La réforme du collège, un casse-tête depuis 1975
Najat Vallaud-Belkacem n'en finit pas d'essuyer les critiques sur sa réforme du collège. Le texte, qui doit s'appliquer en 2016, reçoit une pluie de critiques venant essentiellement de la droite, à commencer par Nicolas Sarkozy. Lundi soir, le chef de l'UMP s'en est pris à la réforme du gouvernement.
"Au nom de l'égalitarisme, ils ont construit l'école de l'injustice", a scandé le président de l'UMP. Bruno Le Maire, à l'initiative d'une lettre signée par 200 députés destinée au chef de l'Etat dénonce, lui, un nivellement de l'enseignement par le bas et une réforme "naufrage".
Un débat récurrent depuis 1975
Le texte met en place, entre autres, des enseignements transversaux et des accompagnements personnalisés. Pour faire de la place à ces nouveaux enseignements, les collégiens auront chaque semaine un peu moins d'heures de français ou de maths. Des heures redistribuées dans les pratiques interdisciplinaires.
Face aux critiques, Najat Vallaud-Belkacem tient sa ligne et affirme que sa réforme permettra à davantage d'élèves d'être diplômés et rendra le collège moins élitiste. Démocratisation contre perte de niveau, ce débat date en fait de la création du collège unique en 1975. "Chaque fois que les débats sont centrés sur la question du collège, ils sont violents, outranciers", rappelle l'historien de l'Education Claude Lelièvre dans le Parisien.
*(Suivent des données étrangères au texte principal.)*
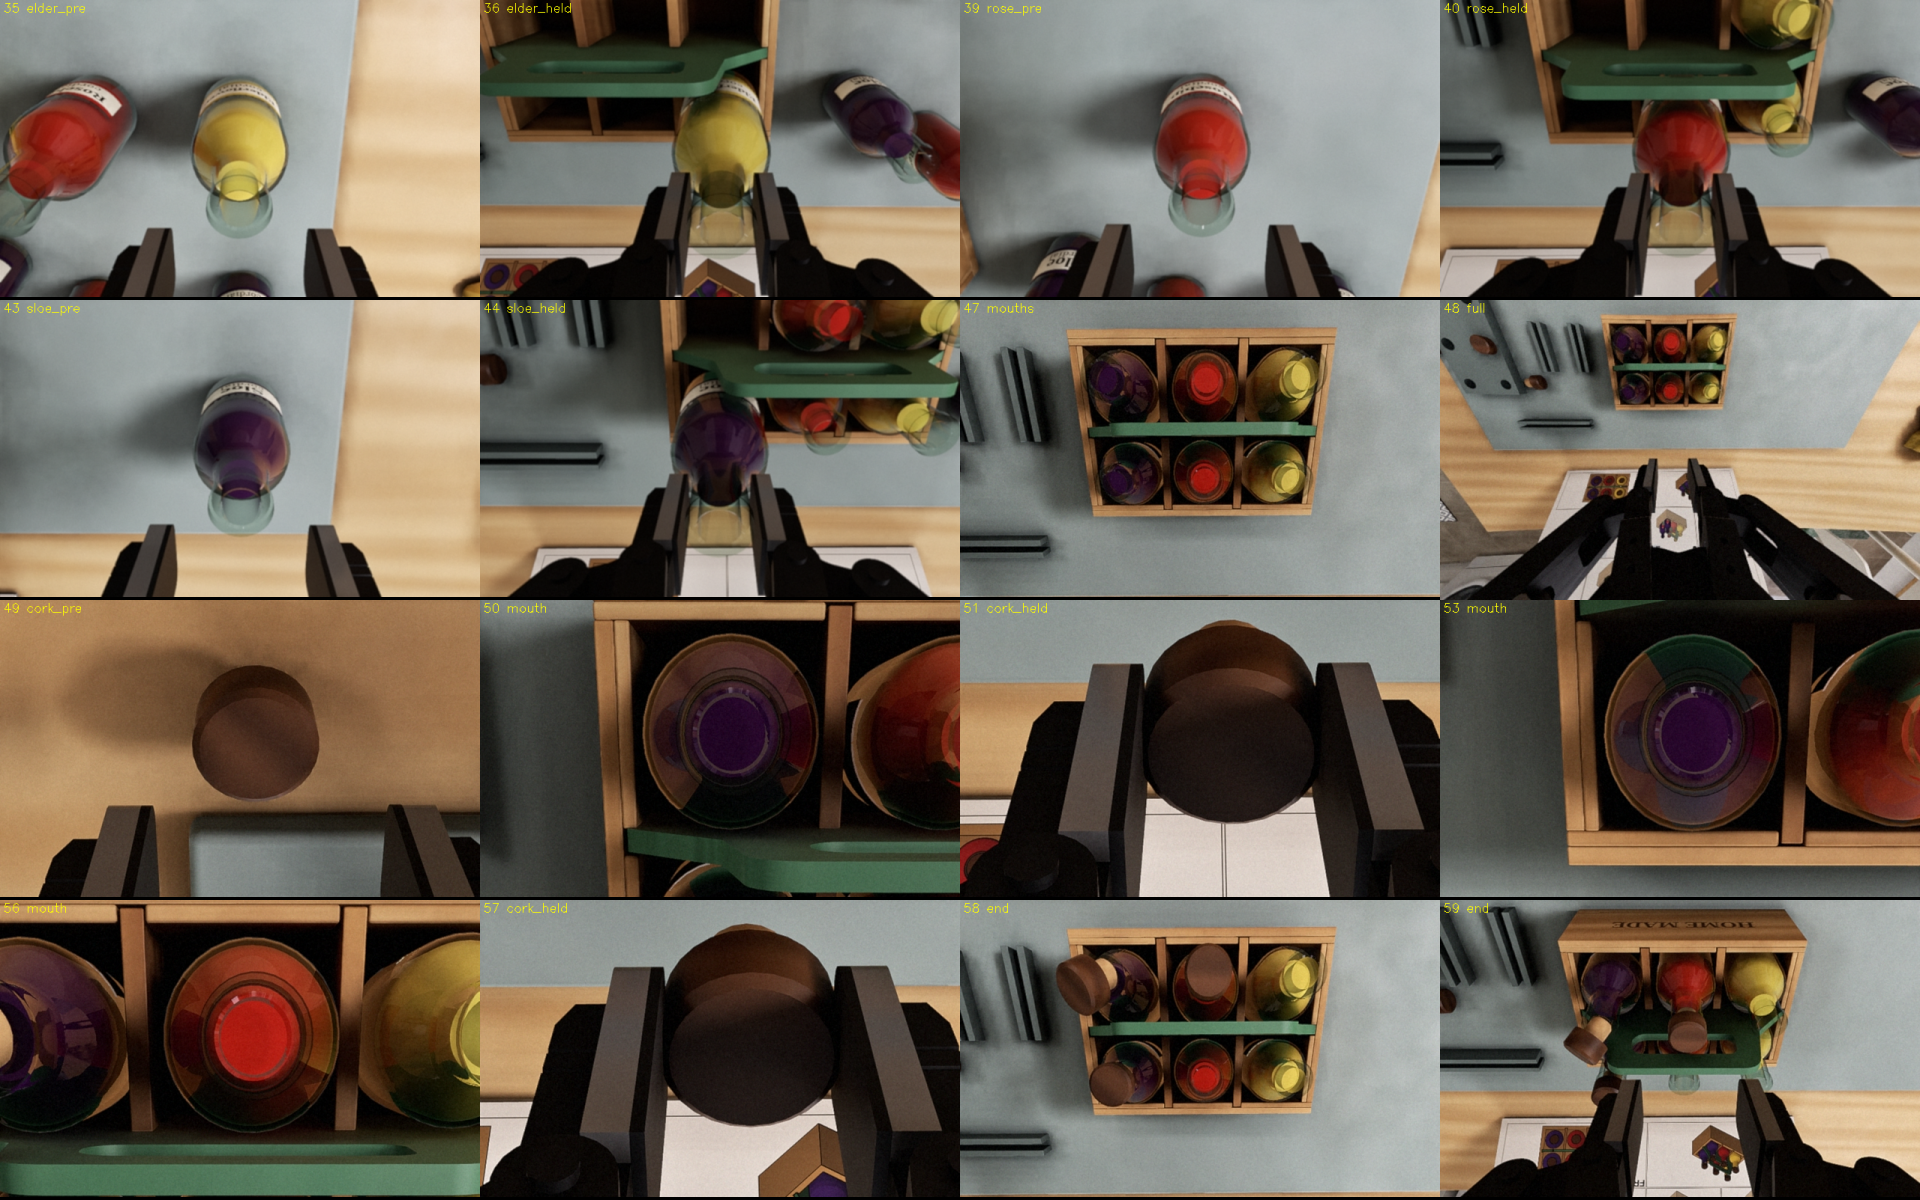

En 1975, René Haby le ministre de l'Education de l'époque avait mis en place le collège d'aujourd'hui qui créait une filière unique pour tous les élèves. Déjà à cette époque explique Claude Lelièvre, s'opposaient les partisans "d'un collège qui assure avant tout une bonne scolarité obligatoire à tous" et ceux en faveur d'un enseignement plus élitiste.
Un clivage droite-gauche autour du collège
Pour Bruno Poucet, également historien de l'Education, l'opposition qui se forme aujourd'hui autour du texte a un fondement idéologique classique et ancien. "La droite résiste souvent aux mesures éducatives qui proposent de revenir sur des avantages réservés à une élite", explique-t-il à 20minutes.fr.
Najat Vallaud-Belkacem tient la même conclusion, rappelant que de nombreuses réformes scolaires ont connu des oppositions virulentes. "Jules Ferry rendant l'école publique obligatoire, Jean Zay prolongeant l'âge de cette obligation ou René Haby instaurant le collège unique", détaille la ministre dans le JDD. "A chaque fois, ceux qui cherchent à démocratiser l'école et la réussite sont accusés par les conservateurs de "niveler par le bas" et de faire de 'l'égalitarisme'", se défend Najat Vallaud-Belkacem.
Cette fois-ci toutefois, même si la ministre a reçu le soutien du président de la République et de Manuel Valls, des voix à gauche se sont également fait entendre sur certains points de la réforme. C'est le cas sur la suppression des classes bilangues. Pour le gouvernement, elles ne profiteraient qu'à 15% des élèves. Jack Lang à l'origine de ces classes en 1992 les défend. "Les filières d'excellence ne sont pas réservées aux élites, elles existent aussi dans les quartiers difficiles", assure-t-il. La suppression de ces classes a aussi soulevé "l'inquiétude" de Jean-Marc Ayrault, ancien professeur d'allemand. Sur ce point Najat Vallaud-Belkacem a voulu rassurer, le nombre de postes de professeurs d'allemand devrait augmenter avec la mise en place d'une seconde langue dès la 5e.
Le 19 mai prochain, la ministre devra malgré tout faire face à un appel à la grève lancé par le principal syndicat du secondaire. Mais Najat Vallaud-Belkacem a prévenu, elle soutiendra sa réforme "jusqu'au bout".